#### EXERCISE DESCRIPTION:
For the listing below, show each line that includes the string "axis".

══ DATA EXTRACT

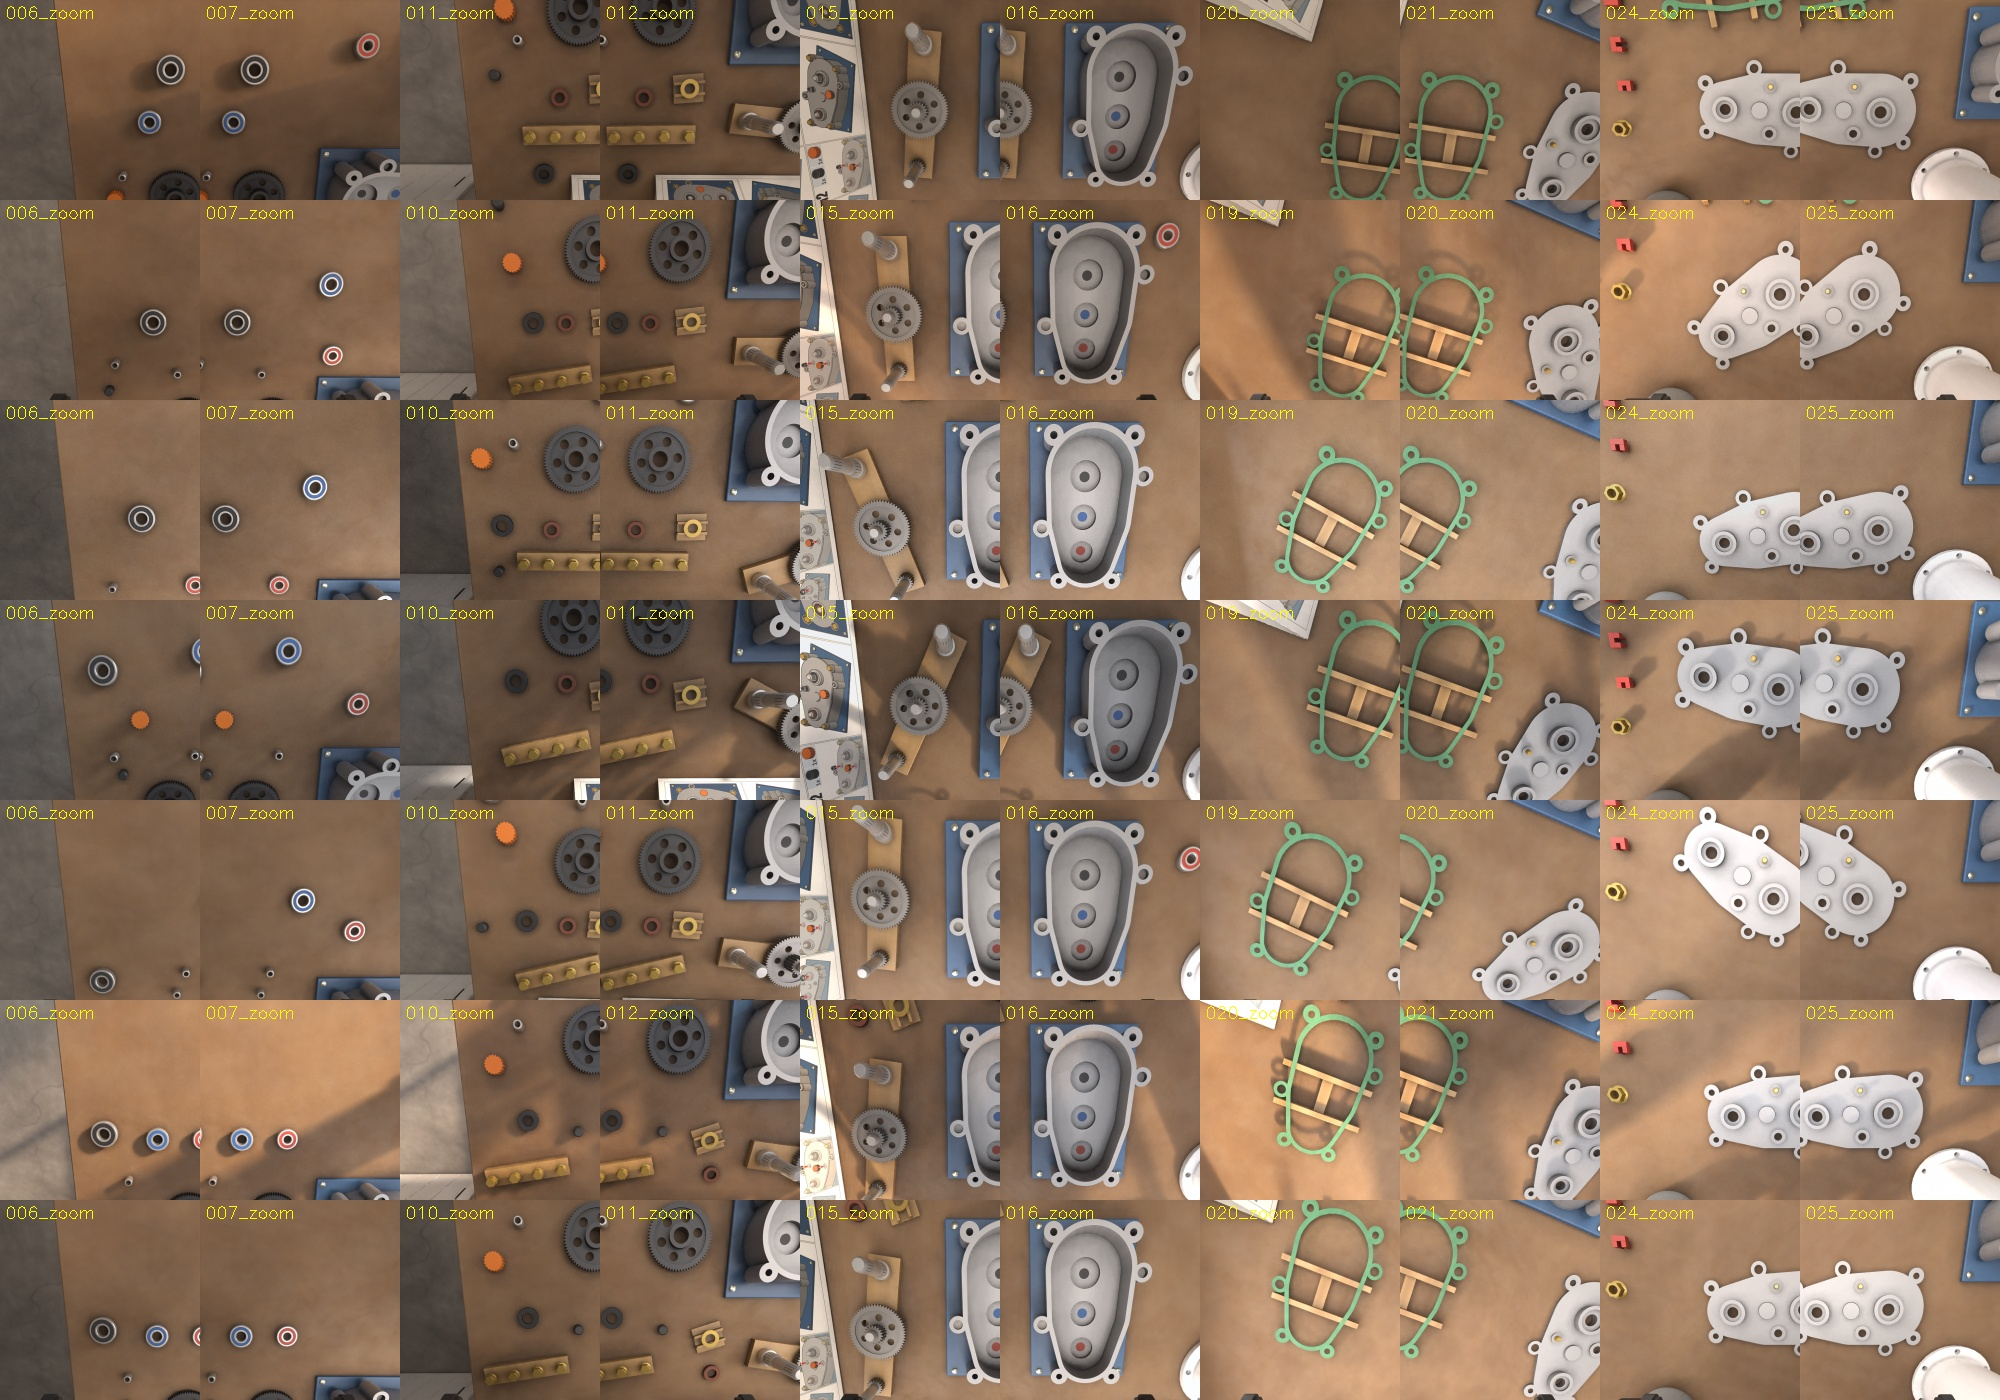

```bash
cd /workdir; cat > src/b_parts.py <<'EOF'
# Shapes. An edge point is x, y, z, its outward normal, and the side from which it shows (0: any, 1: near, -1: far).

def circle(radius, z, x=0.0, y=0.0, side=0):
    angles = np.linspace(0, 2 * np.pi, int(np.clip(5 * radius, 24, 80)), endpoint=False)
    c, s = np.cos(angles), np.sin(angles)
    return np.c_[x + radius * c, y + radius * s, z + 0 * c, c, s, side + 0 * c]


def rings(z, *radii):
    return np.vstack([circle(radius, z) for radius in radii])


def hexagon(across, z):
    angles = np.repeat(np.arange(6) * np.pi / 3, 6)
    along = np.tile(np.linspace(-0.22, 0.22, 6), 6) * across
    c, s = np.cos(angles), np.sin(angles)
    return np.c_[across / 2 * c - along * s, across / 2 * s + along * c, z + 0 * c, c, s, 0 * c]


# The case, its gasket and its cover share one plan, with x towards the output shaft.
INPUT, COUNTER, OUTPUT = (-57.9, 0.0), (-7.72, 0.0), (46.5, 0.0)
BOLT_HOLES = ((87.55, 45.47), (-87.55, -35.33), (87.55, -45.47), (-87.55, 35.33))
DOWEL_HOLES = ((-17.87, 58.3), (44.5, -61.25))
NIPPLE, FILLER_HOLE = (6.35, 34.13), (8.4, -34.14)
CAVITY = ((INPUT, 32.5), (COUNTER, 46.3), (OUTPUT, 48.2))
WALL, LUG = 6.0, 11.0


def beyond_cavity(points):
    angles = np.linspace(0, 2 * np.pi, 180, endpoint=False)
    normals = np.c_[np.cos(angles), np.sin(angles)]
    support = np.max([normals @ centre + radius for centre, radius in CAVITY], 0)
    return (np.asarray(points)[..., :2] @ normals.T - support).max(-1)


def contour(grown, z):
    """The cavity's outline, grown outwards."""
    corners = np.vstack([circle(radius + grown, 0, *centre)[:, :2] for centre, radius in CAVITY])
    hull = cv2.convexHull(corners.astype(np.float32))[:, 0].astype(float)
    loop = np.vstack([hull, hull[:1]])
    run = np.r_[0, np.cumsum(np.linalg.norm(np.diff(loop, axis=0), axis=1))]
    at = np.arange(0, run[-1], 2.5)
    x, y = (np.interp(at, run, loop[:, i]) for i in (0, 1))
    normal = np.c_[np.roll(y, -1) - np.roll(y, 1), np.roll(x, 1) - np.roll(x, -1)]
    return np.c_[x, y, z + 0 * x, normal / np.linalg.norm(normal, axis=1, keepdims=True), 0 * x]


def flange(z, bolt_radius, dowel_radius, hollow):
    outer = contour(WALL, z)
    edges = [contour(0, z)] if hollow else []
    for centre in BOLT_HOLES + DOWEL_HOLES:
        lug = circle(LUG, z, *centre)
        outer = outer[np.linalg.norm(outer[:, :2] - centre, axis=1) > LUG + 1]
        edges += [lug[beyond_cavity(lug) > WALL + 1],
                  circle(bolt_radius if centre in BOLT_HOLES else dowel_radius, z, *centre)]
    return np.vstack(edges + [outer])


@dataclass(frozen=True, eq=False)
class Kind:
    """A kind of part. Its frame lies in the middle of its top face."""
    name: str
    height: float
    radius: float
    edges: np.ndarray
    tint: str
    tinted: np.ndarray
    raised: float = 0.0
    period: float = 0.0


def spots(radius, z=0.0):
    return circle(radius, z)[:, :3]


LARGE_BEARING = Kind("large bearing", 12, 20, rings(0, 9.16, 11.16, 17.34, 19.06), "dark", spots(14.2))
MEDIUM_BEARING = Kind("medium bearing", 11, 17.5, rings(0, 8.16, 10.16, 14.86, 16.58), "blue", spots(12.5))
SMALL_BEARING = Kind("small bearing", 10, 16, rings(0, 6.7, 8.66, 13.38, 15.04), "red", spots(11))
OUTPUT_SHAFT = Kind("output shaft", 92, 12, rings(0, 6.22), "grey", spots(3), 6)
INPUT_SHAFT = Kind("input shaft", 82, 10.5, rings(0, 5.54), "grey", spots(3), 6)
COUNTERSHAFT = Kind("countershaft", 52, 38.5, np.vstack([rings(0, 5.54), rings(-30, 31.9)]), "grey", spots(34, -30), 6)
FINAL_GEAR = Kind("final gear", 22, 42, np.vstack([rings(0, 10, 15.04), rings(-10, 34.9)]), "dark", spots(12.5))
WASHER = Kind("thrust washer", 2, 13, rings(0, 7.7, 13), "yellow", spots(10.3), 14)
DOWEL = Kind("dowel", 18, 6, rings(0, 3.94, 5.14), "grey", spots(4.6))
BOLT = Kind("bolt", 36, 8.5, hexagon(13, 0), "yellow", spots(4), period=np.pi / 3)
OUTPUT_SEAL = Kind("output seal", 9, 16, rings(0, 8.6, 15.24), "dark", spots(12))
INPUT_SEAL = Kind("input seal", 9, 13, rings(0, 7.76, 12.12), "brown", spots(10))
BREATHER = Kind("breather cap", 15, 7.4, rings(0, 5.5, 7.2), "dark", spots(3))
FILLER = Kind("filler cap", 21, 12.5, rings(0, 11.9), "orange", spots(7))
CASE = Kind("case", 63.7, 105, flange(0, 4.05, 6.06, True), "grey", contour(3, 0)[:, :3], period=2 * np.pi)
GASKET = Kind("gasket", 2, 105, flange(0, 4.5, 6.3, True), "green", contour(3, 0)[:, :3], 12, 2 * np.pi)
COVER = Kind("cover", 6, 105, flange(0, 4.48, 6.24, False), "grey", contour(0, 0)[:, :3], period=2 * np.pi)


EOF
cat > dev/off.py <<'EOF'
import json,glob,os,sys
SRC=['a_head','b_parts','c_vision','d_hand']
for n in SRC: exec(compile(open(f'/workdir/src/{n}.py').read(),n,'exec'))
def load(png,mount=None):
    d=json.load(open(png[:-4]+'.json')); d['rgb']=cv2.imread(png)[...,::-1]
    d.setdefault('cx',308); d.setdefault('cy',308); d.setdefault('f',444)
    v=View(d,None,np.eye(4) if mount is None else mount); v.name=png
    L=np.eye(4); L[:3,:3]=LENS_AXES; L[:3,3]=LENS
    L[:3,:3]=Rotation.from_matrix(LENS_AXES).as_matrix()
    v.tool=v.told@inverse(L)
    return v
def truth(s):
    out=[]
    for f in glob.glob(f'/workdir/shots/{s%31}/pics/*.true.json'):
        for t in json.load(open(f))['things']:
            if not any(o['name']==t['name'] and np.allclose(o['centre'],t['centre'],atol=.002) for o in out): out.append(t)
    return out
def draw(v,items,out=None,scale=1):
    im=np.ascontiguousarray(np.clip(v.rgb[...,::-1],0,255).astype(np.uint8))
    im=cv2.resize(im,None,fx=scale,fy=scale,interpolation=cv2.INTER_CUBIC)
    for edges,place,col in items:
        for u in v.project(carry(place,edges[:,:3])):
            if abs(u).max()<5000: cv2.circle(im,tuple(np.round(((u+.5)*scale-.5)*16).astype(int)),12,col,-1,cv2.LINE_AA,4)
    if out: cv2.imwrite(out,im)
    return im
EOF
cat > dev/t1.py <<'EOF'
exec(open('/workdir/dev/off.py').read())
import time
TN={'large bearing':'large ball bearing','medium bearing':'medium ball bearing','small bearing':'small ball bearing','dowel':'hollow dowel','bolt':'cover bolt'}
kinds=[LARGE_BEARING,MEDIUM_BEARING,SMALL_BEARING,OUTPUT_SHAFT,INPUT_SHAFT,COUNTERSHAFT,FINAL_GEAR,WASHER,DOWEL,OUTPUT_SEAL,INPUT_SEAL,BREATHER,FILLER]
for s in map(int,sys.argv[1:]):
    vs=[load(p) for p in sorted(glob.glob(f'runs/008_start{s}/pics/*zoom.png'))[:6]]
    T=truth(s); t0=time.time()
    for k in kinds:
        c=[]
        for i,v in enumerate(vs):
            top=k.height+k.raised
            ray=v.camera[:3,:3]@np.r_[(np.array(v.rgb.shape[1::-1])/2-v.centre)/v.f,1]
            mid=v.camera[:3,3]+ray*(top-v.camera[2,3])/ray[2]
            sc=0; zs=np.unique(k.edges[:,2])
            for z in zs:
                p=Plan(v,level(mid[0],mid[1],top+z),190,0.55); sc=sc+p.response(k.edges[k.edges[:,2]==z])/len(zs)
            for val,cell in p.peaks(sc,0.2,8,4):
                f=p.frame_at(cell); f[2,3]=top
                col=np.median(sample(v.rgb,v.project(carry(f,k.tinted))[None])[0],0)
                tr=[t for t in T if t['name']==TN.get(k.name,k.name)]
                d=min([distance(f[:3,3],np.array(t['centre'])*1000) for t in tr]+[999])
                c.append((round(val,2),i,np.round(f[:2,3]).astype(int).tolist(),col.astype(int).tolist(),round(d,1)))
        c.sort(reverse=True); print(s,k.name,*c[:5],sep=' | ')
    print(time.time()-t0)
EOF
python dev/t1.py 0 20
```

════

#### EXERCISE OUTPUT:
    run = np.r_[0, np.cumsum(np.linalg.norm(np.diff(loop, axis=0), axis=1))]
    return np.c_[x, y, z + 0 * x, normal / np.linalg.norm(normal, axis=1, keepdims=True), 0 * x]
        outer = outer[np.linalg.norm(outer[:, :2] - centre, axis=1) > LUG + 1]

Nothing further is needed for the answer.